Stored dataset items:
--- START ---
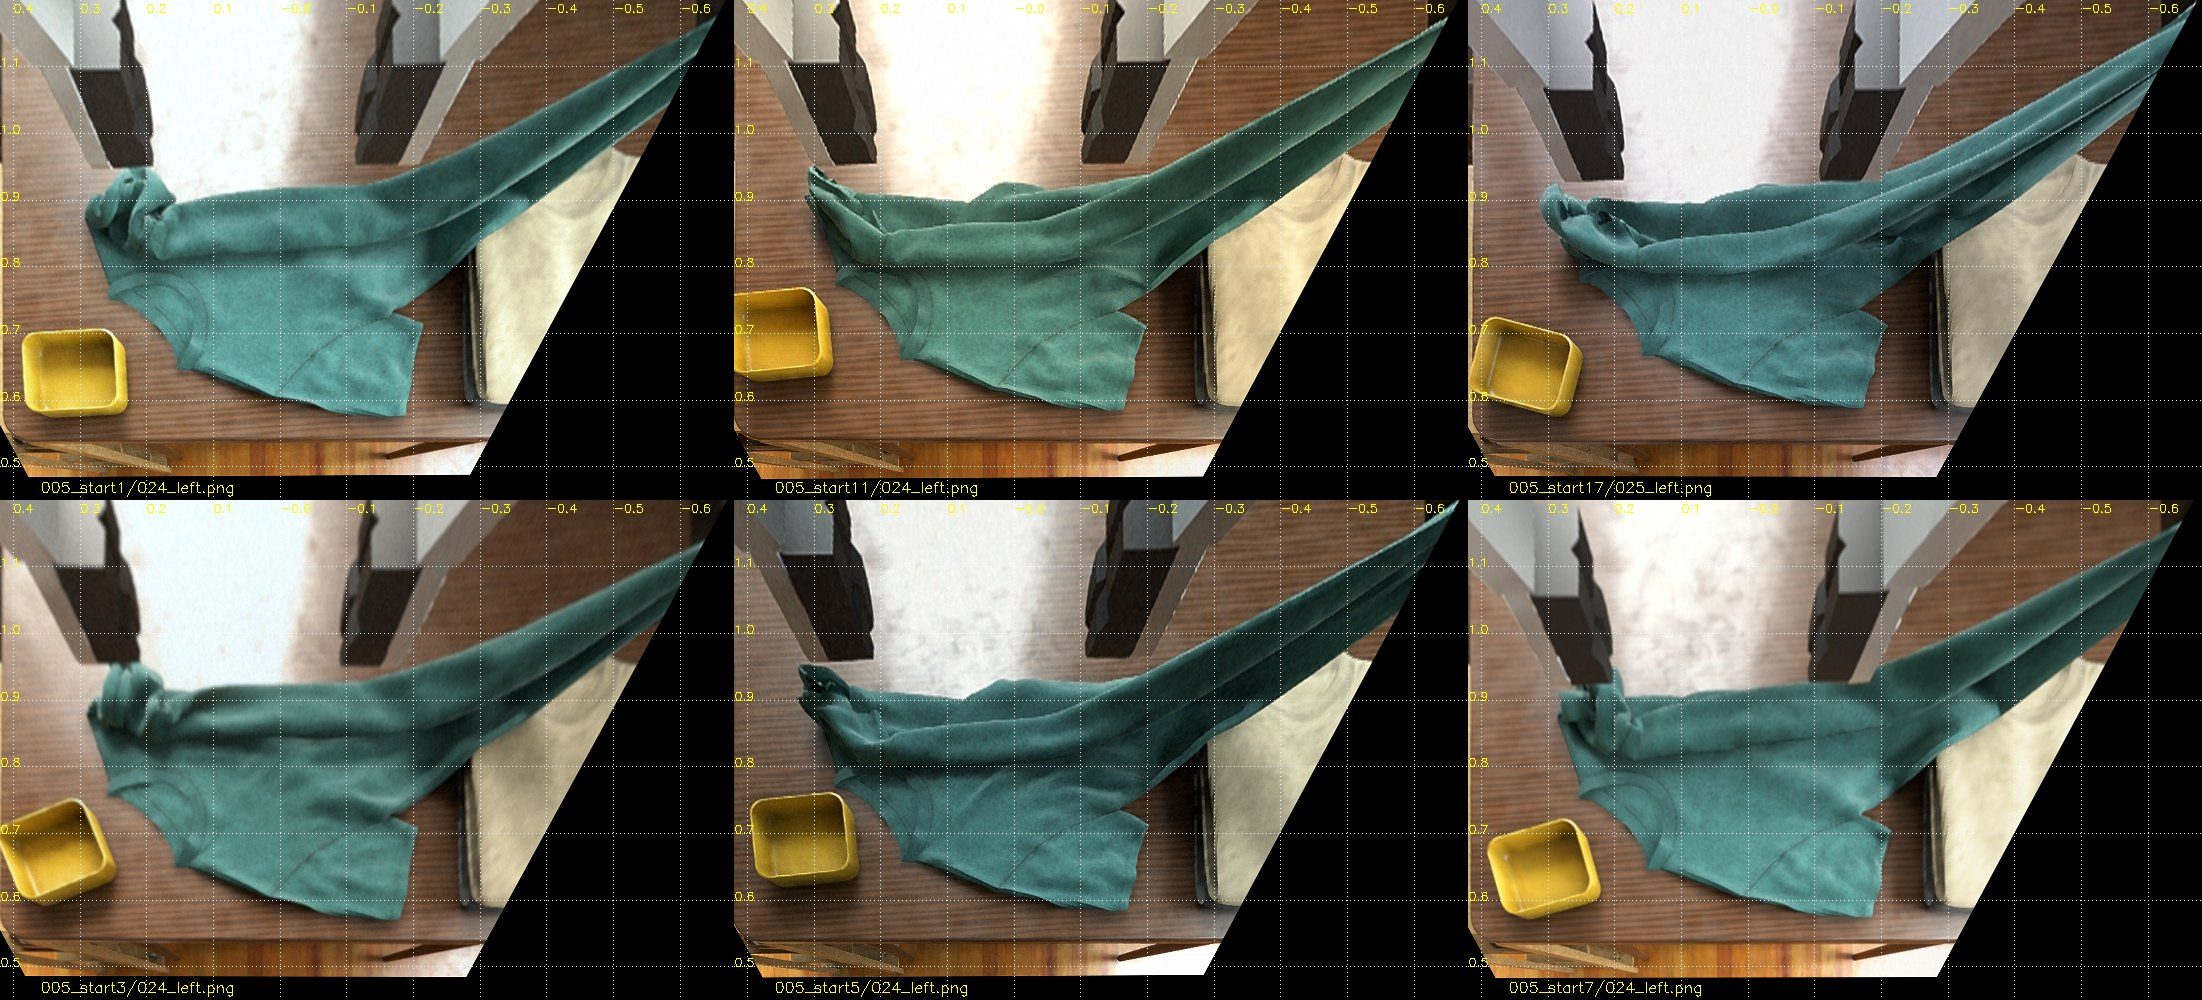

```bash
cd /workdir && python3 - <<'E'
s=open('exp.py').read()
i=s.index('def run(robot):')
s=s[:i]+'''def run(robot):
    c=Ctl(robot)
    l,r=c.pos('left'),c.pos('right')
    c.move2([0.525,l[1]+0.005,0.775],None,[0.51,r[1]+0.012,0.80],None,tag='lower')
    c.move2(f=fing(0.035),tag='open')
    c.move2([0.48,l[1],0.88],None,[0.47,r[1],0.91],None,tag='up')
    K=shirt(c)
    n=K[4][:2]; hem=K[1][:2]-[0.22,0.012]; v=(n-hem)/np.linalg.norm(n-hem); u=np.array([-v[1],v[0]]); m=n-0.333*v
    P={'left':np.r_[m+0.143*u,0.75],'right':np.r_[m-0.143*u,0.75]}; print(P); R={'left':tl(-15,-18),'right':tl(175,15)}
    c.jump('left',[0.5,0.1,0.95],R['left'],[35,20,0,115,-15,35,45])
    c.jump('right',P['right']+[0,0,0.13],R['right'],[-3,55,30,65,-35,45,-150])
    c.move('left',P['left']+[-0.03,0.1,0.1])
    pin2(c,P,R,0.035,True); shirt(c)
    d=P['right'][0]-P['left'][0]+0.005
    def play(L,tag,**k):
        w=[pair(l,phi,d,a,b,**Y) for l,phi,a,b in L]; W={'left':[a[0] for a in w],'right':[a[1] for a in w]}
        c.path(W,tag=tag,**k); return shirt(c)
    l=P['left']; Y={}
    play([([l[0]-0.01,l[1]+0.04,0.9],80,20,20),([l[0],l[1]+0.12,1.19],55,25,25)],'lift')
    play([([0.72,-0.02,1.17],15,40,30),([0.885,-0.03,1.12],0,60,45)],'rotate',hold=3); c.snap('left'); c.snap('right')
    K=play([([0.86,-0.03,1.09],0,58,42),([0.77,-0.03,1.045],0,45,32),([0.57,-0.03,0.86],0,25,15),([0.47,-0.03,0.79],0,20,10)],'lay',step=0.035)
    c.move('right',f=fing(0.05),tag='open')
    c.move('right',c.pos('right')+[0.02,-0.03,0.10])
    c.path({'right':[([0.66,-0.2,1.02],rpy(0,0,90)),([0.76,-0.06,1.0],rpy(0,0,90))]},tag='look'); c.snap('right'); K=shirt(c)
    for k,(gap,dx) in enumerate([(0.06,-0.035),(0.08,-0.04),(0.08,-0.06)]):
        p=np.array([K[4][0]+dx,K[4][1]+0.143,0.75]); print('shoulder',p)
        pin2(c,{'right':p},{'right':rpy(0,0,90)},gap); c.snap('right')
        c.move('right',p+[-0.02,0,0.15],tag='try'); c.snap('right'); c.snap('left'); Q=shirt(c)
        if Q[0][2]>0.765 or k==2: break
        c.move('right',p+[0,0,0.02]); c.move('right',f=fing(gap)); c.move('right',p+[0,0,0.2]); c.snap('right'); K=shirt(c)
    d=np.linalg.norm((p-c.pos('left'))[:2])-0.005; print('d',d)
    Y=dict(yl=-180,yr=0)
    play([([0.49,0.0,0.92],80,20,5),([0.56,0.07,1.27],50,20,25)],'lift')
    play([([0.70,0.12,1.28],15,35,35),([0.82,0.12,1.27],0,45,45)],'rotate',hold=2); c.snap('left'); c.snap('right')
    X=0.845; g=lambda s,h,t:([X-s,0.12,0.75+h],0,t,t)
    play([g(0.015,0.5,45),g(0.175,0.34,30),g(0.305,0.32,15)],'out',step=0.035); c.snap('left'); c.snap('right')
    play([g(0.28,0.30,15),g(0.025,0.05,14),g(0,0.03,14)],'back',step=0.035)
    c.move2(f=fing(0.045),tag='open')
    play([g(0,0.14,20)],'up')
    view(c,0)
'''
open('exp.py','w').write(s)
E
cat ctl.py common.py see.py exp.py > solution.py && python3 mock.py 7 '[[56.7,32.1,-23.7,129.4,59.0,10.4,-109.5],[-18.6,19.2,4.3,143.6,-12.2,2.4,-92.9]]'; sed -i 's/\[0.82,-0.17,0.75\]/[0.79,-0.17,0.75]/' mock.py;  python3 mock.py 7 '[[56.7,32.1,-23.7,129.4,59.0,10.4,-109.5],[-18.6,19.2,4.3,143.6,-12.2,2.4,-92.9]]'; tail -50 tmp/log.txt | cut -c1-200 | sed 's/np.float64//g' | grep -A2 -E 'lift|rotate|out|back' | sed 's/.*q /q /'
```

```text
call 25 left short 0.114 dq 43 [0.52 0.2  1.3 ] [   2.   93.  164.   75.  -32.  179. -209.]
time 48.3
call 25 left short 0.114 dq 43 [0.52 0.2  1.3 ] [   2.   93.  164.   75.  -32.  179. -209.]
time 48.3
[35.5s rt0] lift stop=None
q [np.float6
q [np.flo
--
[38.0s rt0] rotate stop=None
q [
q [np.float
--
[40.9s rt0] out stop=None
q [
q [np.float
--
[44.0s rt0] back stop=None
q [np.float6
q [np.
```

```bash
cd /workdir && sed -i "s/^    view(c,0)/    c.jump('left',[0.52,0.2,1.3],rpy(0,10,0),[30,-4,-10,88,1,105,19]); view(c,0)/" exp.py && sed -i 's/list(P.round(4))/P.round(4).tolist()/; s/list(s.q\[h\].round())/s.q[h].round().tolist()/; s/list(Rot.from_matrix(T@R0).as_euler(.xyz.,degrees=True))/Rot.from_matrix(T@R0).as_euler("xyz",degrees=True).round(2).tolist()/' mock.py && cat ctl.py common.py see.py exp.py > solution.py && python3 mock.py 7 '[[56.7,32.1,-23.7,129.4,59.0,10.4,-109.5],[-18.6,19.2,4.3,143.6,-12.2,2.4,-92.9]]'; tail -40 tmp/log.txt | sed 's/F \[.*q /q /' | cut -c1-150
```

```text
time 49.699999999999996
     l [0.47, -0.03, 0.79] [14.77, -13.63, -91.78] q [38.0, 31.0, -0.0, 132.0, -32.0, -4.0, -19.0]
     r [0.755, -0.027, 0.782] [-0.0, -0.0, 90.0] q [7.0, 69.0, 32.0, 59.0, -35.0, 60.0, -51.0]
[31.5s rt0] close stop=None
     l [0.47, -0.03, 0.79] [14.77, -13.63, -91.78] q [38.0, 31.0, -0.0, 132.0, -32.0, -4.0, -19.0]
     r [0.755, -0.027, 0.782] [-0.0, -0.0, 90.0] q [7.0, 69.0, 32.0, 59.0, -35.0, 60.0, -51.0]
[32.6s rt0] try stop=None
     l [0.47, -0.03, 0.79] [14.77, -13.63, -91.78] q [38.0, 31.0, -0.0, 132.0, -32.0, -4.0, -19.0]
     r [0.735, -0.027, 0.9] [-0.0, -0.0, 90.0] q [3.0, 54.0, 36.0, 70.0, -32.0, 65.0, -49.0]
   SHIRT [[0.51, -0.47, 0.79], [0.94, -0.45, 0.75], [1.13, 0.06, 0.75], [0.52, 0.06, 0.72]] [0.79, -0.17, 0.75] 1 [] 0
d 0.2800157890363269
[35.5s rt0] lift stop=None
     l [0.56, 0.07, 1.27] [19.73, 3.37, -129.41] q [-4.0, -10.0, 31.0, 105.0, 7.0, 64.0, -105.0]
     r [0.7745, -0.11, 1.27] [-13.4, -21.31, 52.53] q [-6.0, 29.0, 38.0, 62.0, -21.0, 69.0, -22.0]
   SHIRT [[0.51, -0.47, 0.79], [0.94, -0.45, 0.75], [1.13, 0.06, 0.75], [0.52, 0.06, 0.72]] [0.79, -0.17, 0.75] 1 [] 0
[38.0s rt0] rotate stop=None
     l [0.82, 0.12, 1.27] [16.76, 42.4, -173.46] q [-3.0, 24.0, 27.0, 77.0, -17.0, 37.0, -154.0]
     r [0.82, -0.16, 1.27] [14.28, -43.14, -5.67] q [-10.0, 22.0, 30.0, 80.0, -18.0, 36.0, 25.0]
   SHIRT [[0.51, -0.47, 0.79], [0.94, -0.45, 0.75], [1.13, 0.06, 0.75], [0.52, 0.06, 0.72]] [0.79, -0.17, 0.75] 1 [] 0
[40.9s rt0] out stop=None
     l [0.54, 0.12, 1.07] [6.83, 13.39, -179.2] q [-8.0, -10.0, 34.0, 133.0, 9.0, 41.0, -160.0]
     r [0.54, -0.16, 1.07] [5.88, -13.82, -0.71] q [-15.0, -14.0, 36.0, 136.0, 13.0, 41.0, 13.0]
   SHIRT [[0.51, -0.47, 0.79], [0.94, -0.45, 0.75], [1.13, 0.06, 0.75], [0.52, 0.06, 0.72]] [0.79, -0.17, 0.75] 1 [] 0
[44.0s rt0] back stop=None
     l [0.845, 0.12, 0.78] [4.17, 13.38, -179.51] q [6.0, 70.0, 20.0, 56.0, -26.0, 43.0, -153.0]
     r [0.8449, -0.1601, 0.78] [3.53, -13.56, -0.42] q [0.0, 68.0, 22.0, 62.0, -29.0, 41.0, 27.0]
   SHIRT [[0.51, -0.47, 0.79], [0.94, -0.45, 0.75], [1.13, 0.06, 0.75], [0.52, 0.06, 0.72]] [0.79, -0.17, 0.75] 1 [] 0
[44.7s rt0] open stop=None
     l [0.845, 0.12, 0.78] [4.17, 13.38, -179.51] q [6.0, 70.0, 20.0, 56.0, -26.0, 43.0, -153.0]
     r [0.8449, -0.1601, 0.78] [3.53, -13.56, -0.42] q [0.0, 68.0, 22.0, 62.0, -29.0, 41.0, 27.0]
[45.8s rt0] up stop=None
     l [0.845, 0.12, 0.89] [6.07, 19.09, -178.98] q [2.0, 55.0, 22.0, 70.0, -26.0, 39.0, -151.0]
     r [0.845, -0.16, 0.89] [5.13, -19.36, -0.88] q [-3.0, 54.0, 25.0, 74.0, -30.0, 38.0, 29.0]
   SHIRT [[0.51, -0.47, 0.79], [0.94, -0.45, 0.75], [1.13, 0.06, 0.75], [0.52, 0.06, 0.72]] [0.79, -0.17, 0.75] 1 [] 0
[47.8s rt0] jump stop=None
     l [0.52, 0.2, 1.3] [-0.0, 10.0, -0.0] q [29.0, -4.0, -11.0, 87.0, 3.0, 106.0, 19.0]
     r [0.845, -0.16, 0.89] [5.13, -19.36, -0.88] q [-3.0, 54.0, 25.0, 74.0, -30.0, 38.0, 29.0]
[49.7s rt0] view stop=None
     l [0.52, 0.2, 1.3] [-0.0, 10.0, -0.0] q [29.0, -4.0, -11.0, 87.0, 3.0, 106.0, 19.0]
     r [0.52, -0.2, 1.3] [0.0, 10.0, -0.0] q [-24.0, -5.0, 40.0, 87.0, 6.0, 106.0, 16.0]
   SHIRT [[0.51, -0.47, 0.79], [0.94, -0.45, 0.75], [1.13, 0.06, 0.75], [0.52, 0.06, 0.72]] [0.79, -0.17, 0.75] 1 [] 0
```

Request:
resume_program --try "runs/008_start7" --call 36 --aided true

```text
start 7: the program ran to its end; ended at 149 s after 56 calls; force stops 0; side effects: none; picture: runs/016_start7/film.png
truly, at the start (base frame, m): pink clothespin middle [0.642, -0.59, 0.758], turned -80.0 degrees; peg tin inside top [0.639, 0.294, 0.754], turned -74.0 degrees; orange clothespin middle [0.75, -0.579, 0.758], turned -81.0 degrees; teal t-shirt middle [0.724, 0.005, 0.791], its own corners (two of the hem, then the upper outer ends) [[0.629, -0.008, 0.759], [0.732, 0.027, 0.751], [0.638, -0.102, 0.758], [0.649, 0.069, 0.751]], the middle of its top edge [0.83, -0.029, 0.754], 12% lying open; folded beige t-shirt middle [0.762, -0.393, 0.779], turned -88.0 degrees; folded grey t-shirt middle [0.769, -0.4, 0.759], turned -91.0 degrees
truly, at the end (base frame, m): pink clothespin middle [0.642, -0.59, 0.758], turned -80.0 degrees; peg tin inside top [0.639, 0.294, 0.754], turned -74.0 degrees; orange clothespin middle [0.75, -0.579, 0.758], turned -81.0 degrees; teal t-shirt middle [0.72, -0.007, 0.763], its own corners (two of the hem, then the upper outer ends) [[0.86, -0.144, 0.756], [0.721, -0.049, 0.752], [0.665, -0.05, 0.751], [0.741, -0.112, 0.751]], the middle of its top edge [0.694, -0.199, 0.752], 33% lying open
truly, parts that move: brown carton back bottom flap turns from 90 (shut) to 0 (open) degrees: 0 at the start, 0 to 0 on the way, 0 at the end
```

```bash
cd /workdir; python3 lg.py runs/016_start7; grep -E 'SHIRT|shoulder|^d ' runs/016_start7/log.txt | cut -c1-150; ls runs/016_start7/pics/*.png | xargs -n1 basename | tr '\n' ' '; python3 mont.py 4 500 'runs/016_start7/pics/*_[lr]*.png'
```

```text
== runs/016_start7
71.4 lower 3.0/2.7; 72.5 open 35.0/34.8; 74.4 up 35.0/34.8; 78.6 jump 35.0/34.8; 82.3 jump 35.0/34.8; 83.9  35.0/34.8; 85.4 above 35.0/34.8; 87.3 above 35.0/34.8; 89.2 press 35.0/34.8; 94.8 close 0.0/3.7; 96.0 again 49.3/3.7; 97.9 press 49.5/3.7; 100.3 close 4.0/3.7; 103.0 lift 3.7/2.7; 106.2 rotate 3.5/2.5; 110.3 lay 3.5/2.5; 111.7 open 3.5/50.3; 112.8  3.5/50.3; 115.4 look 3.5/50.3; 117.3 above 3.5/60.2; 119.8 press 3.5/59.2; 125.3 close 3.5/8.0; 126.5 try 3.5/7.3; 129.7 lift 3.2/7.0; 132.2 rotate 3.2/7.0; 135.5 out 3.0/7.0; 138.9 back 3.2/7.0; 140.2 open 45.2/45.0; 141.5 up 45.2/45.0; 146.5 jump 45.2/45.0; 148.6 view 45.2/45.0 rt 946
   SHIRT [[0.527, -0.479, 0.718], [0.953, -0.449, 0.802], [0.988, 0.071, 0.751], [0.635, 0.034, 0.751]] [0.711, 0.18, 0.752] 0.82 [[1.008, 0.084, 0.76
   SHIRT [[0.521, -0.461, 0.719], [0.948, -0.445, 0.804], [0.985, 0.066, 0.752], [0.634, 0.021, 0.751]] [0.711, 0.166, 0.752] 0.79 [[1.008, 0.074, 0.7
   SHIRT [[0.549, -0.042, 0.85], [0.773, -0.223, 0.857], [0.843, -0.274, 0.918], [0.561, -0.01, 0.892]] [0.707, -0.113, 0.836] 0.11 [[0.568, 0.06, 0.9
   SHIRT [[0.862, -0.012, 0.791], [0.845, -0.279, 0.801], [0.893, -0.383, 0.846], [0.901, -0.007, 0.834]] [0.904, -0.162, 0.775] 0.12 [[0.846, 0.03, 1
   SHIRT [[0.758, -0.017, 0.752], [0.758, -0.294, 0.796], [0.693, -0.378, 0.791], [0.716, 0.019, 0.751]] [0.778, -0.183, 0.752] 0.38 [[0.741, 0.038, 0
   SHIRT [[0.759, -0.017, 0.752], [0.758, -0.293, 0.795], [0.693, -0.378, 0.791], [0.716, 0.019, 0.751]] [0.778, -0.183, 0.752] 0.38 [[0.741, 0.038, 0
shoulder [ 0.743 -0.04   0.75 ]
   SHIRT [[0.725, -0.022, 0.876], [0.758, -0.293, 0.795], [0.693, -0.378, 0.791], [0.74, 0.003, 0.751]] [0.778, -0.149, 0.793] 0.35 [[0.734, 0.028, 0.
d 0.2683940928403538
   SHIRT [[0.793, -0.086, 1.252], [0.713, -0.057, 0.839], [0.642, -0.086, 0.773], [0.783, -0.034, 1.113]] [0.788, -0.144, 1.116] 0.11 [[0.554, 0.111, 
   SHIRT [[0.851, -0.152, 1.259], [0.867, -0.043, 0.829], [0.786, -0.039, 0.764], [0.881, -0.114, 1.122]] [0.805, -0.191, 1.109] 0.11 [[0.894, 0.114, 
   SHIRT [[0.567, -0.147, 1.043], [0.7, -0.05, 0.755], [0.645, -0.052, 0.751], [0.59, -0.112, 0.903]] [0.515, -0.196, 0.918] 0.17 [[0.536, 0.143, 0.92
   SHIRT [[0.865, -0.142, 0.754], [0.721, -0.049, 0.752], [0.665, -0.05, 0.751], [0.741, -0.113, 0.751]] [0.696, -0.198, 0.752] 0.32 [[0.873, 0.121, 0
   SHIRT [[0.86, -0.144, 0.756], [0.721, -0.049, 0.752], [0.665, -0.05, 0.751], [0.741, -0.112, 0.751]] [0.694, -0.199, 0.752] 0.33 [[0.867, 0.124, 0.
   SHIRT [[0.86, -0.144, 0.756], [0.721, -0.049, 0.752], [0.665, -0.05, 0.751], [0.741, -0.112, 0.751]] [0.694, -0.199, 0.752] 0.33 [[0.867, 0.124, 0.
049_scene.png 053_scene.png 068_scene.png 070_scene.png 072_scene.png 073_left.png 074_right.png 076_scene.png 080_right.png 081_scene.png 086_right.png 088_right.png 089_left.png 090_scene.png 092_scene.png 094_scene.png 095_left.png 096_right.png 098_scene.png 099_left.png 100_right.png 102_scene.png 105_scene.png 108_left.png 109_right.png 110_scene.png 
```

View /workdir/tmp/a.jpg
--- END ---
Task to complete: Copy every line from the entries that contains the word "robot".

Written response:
i=s.index('def run(robot):')
s=s[:i]+'''def run(robot):
    c=Ctl(robot)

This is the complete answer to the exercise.